- Sire: Royal Academy
- Grandsire: Nijinsky
- Dam: Vadlava
- Damsire: Bikala
- Sex: Stallion
- Foaled: 1996
- Country: France
- Colour: Bay
- Breeder: Jean-Luc Lagardere
- Owner: David Milch
- Trainer: 1) André Fabre (France) 2) Julio C. Canani (USA)
- Record: 12: 7-2-0
- Earnings: US$1,186,687

Major wins
- Prix de Guiche (1999) Prix Guillaume d'Ornano (1999) Del Mar Derby (1999) Oak Tree Mile Stakes (2001) Breeders' Cup wins: Breeders' Cup Mile (2001)

= Val Royal =

French-bred Thoroughbred racehorse

Val Royal (April 7, 1996 – October 17, 2008) was a French-bred Thoroughbred racehorse who competed successfully in France and the United States and was best known for winning the 2001 Breeders' Cup Mile.

==Background==
Val Royal was bred and raced by Jean-Luc Lagardere. His dam was Vadlava, a daughter of 1981 French Derby winner Bikala. His sire, Royal Academy, won the 1990 Breeders' Cup Mile.

==Racing career==

===France===
Val Royal made his racing debut at Longchamp Racecourse with a win on October 25, 1998. This was his only start at two. He began his three-year-old campaign in 1999 with a win in a Listed race at Chantilly Racecourse on May 3, then on May 20 won his first try in a Conditions race, capturing the 1800 m Prix de Guiche at Longchamp.
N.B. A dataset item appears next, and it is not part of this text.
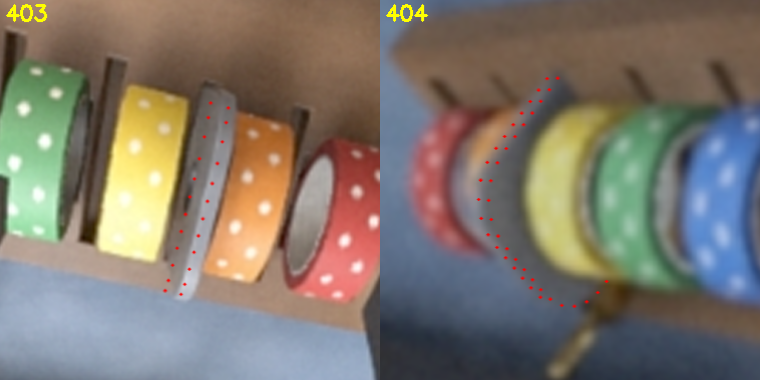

Sent to England for that country's most prestigious race, The Derby at 1+1/2 mi on soft turf, Val Royal finished eleventh in a field of sixteen. Back in France, he earned a runner-up finish in the 1800 m Prix Daphnis, then, after winning the 2000 m Group 2 Prix Guillaume d'Ornano at Deauville Racecourse, he was sold in a private transaction to American Television producer David Milch.

===United States===
Brought to California, Val Royal was trained by Julio Canani. In his first start in the United States on September 6, 1999, at Del Mar Racetrack, the horse charged from far back to win the Grade II Del Mar Derby. A series of minor ailments kept him out of racing for the remainder of 1999 and all of 2000. Unraced for nineteen months, Val Royal returned on March 3, 2001, finishing second in the G II Frank E. Kilroe Mile Handicap at Santa Anita Park. Once again, an injury kept him out of racing, this time for seven months. Returning on October 7, he came from last place at the turn for home to win Santa Anita's Oak Tree Mile Stakes by more than two lengths in a quick time of 1:33.21.

====Record run in the Breeders' Cup Mile====
Following his win in the Oak Tree Mile, Val Royal was shipped east to Belmont Park in Elmont, New York, to compete in the October 27 Breeders' Cup Mile. He was last as the field turned for home but swung eight-wide on the turn, running the final two furlongs (400 metres) in 0:22 to win by two lengths. His time for the mile of 1:32.05 was the fastest in the history of the race and is a record that going into 2010 has not been matched.

Scheduled to go to Hong Kong's Sha Tin Racecourse to run in the Hong Kong Mile, Val Royal developed a quarter crack that saw him sidelined him until March 2, 2002, when he returned to Santa Anita and finished fourth in the Frank E. Kilroe Mile Handicap. Sent to Nad Al Sheba Racecourse in Dubai for the 2002 Dubai Duty Free Stakes, he finished fifth in a sixteen-horse field in his final race.

==Stud record==
In April 2002, Val Royal suffered a career-ending tendon injury and was then sold to a breeding operation. He stood from 2003 through 2006 at Oak Lodge Stud in County Kildare, Ireland and was shuttled to Eliza Park stud near Kerrie, Victoria, Australia, for the Southern Hemisphere breeding seasons. In 2007 and 2008, he stood at the Irish National Stud plus was shuttled to Brazil.

While standing at Haras Basano in São Paulo, Brazil, on October 17, 2008, Val Royal collapsed suddenly in the paddock and died from a suspected internal hemorrhage. During his short career as a stallion, he sired more than seventy winners, including:
- Cockney Rebel (b. 2004) – won English Classic 2,000 Guineas Stakes and Irish 2,000 Guineas;
- Valbenny (b. 2004) – multiple-stakes-winning filly in the U.S., including the Honeymoon Handicap.